Gorillaz: uma história de crime e castigo
Por Luciana Moretti
Postado em 06 de abril de 2006
Seria apenas mais um entediante dia de expediente na loja de instrumentos musicais Uncle Norms Organ Emporium, em Crawley, Inglaterra, onde trabalha Stu-Pot, um jovenzinho de cabelos azuis, com uma verdadeira obsessão por teclados. Mas não muito longe dali, o baixista autodidata Murdoc Niccalas planejava assaltar o estabelecimento, a fim de conseguir um sintetizador para formar uma banda de sucesso e, com isso, dominar o mundo. Um motivo nobre, não? Talvez tudo tivesse dado certo, não fosse a surpreendente habilidade que Murdoc tinha ao volante de um Vauxhall Astra caindo aos pedaços. "Sem querer", atravessou a vitrine da loja, batendo em cheio em Stu-Pot, arremessando-o contra a parede oposta (uau, que emoção). Stu fraturou um globo ocular e se transformou num vegetal, fadado a viver em coma por toda a vida. Preso em flagrante e atuado por direção perigosa, tentativa de assalto e outras "cositas más", Murdoc é condenado a prestar 30 mil horas de serviços comunitários e também a cuidar de Stu-Pot, que agora não consegue sequer juntar duas palavras, algumas horas por semana.
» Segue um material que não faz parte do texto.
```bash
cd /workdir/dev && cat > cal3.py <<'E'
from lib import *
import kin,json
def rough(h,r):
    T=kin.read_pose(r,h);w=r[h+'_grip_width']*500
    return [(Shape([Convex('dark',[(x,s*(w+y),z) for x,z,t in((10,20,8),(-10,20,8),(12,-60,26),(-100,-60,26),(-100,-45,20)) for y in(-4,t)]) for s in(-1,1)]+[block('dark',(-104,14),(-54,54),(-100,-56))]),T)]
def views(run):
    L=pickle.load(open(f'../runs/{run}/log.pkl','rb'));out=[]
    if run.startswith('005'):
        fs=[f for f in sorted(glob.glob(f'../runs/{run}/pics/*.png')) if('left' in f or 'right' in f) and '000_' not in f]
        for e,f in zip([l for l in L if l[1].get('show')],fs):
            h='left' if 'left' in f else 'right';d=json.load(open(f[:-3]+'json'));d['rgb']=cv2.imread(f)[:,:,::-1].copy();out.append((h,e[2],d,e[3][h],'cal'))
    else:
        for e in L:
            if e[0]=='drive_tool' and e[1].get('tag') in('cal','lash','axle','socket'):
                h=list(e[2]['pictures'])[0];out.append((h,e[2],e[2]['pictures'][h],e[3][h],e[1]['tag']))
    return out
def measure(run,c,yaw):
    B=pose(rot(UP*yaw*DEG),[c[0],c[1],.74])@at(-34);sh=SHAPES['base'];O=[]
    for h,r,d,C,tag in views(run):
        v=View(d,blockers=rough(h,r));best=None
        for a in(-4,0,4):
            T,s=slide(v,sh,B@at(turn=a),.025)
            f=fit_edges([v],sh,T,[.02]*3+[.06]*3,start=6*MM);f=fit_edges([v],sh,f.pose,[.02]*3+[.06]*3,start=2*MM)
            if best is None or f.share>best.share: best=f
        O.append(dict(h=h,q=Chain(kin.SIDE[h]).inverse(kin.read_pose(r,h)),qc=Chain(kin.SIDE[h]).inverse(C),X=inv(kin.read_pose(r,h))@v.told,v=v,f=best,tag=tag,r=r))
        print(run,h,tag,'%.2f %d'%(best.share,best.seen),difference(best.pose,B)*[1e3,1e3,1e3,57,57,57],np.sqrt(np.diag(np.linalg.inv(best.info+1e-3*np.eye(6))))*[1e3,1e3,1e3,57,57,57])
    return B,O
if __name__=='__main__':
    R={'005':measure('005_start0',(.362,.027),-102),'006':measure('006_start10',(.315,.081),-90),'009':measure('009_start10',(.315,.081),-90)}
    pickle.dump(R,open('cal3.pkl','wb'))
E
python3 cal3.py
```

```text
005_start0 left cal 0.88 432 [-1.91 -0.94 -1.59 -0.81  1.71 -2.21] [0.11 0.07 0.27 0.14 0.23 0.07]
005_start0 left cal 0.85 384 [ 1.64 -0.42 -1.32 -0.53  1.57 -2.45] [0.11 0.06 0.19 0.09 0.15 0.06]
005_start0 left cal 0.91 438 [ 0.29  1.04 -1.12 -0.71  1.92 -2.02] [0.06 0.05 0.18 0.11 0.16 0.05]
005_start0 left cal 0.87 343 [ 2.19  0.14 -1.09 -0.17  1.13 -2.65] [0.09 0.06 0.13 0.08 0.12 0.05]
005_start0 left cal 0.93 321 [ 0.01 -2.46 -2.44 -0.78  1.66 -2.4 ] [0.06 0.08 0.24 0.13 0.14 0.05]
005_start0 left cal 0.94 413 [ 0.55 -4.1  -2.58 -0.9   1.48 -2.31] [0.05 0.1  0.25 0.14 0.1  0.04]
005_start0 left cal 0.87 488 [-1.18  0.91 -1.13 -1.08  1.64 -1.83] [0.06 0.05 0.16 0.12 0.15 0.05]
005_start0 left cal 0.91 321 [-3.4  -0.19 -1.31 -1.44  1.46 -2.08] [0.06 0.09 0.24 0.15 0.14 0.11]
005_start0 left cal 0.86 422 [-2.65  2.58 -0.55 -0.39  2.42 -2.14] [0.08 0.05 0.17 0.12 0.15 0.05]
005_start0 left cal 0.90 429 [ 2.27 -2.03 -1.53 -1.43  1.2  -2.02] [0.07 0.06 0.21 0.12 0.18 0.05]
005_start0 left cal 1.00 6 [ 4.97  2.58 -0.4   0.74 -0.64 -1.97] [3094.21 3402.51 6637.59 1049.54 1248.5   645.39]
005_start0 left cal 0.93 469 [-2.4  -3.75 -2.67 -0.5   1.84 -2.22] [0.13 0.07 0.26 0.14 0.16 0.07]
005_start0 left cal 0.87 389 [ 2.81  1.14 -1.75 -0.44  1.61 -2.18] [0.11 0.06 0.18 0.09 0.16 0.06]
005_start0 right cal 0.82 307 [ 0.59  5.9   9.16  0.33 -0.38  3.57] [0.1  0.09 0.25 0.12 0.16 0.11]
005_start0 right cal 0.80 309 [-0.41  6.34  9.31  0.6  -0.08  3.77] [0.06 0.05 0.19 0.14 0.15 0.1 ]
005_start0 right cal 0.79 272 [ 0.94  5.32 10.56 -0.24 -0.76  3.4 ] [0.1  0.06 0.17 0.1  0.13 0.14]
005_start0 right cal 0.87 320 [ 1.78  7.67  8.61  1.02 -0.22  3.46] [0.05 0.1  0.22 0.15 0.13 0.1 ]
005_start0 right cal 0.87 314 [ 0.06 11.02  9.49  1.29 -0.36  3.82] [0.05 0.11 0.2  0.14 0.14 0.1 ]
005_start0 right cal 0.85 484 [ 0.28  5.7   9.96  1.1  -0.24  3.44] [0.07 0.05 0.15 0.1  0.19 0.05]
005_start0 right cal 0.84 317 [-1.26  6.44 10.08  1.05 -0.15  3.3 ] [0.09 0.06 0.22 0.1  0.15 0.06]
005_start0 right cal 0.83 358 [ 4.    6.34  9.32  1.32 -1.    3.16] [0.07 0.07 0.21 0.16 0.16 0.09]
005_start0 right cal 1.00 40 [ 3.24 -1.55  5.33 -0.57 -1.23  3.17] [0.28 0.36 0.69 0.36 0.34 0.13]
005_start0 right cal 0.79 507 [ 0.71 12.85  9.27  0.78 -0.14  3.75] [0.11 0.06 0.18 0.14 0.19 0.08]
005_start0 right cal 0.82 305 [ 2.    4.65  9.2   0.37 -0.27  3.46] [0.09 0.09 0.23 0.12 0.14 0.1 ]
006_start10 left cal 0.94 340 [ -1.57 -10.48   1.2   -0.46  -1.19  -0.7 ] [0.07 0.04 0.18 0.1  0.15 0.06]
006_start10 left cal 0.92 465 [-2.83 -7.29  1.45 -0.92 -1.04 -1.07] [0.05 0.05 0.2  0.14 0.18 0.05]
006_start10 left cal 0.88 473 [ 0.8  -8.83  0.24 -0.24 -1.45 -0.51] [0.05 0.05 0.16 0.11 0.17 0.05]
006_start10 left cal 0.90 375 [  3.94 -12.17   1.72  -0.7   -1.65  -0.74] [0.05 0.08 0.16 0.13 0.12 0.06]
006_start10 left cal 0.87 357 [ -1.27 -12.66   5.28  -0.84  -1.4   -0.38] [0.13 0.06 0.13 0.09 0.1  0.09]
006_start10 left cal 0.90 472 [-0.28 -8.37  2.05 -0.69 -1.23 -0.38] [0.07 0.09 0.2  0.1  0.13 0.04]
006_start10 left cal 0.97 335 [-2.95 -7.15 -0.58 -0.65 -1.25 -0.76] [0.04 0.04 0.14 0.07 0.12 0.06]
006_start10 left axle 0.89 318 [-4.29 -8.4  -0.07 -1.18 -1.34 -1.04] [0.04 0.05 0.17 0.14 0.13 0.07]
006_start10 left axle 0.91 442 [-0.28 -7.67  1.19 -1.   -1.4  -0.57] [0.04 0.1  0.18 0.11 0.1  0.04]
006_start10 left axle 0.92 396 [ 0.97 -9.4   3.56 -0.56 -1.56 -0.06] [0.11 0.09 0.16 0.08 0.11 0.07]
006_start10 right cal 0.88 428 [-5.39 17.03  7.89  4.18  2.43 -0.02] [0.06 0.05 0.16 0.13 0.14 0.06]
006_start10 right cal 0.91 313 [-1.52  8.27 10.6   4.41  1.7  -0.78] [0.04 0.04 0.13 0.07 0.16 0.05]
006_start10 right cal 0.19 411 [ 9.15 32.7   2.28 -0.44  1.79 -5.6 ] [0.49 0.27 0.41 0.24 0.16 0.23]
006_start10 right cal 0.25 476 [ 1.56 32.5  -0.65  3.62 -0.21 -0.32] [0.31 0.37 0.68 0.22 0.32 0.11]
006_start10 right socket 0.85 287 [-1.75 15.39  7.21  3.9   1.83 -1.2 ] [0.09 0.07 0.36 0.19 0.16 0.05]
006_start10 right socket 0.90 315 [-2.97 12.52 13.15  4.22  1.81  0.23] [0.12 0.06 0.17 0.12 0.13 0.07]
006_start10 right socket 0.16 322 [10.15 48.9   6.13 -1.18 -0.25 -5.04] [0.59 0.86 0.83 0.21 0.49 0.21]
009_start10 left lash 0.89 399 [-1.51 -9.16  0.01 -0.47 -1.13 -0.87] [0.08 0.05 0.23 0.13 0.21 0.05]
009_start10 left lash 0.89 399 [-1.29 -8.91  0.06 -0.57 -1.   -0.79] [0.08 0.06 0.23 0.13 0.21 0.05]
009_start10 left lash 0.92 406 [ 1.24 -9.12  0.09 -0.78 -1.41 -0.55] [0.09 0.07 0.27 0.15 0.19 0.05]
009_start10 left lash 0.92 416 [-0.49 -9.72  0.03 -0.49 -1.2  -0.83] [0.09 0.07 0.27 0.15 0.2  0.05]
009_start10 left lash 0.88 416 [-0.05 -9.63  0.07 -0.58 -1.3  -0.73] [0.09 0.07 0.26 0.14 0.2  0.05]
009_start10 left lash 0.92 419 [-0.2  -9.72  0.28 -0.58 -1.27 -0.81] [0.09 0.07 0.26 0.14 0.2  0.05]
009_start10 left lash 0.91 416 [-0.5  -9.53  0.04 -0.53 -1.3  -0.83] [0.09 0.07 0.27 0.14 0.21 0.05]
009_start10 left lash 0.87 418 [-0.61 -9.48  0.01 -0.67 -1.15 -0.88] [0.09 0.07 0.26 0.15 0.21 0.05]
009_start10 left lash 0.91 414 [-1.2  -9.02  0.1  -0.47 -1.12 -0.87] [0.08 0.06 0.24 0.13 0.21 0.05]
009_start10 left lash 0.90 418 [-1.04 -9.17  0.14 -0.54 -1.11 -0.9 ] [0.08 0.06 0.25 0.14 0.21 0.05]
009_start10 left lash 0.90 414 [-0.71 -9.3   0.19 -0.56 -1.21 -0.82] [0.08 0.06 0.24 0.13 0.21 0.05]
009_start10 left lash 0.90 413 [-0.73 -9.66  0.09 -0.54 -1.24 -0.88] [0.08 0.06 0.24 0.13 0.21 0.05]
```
HÁ MALES QUE VEM PARA O BEM
Um belo dia, Murdoc acorda feliz e disposto a levar seu paciente Stu-Pot para dar um "emocionate" passeio de carro. No meio do passeio, outra vez, "sem querer", Murdoc dá aquela freada espetacular e o pobre Stu é lançado sem dó nem piedade (e nem cinto de segurança...) no meio-fio. Vamos logo ao resultado: fraturou o outro globo ocular, mas em compartida recuperou a atividade cerebral, apesar de ter perdido a memória. Bem, não se pode ter tudo neste mundo... Agora, o que Murdoc tem nas mãos? Um sujeitinho doce que simplesmente o idolatra, achando que Murdoc tinha salvado sua vida (inocente...), e que é fera em teclados e, além de tudo, tem uma bela voz. Em que Murdoc pensa? Isso mesmo! Ele resolve chamar Stu para o posto de vocalista daquela banda que tinha em projeto. Stu-Pot aceita e Murdoc aproveita a deixa e rebatiza seu vocalista com o nome de 2-D.
UMA "MÃOZINHA" DO ALÉM
Depois de venderem o que sobrou da loja e reformarem o carro que também recebeu um nome, Geep, eles começaram a "viajar pelos planetas" em busca de outros membros para a banda. Numa parada rápida para reabastecer o estoque de CDs, eles entraram numa loja de discos e enquanto 2-D se diverte "rodando os olhos" pelo local, Murdoc encontra agachado num canto um grandalhão moreno chamado Russel. Conversa vai, conversa vem, Murdoc descobre que Russel é americano e que quando mais jovem foi possuído por demônios, ficando em coma por longos quatro anos até que um belo exorcismo o salvou. Ele, então, se mudou para Brooklin High, onde fez amizade com um grupo de músicos, entre eles rappers e DJs. Parecia que o hip-hop salvara sua alma. Porém, a alegria durou pouco: Russel e seus amigos passaram no meio de um fogo-cruzado (tá, um tiroteio se assim preferirem...) e como conseqüência todos morreram, com exceção de Russel, que entrou em estado de choque. Mas não termina por aí sua história: os espíritos de seus amigos invadiram o corpo do grandalhão Russel, que se transformou num tremendo fera em bateria e hip-hop. Preocupados, os familiares do rapaz resolveram se mudar para a velha Inglaterra, em busca de uma vida mais tranqüila. Pelo visto, não deu muito certo. Murdoc ficou encantaddo com o que viu e ouviu e chamou Russel para entrar na banda como baterista, e (acreditem se quiserem) os espíritos que dividiam o corpo do grandalhão para fazer backing vocals. Todos toparam.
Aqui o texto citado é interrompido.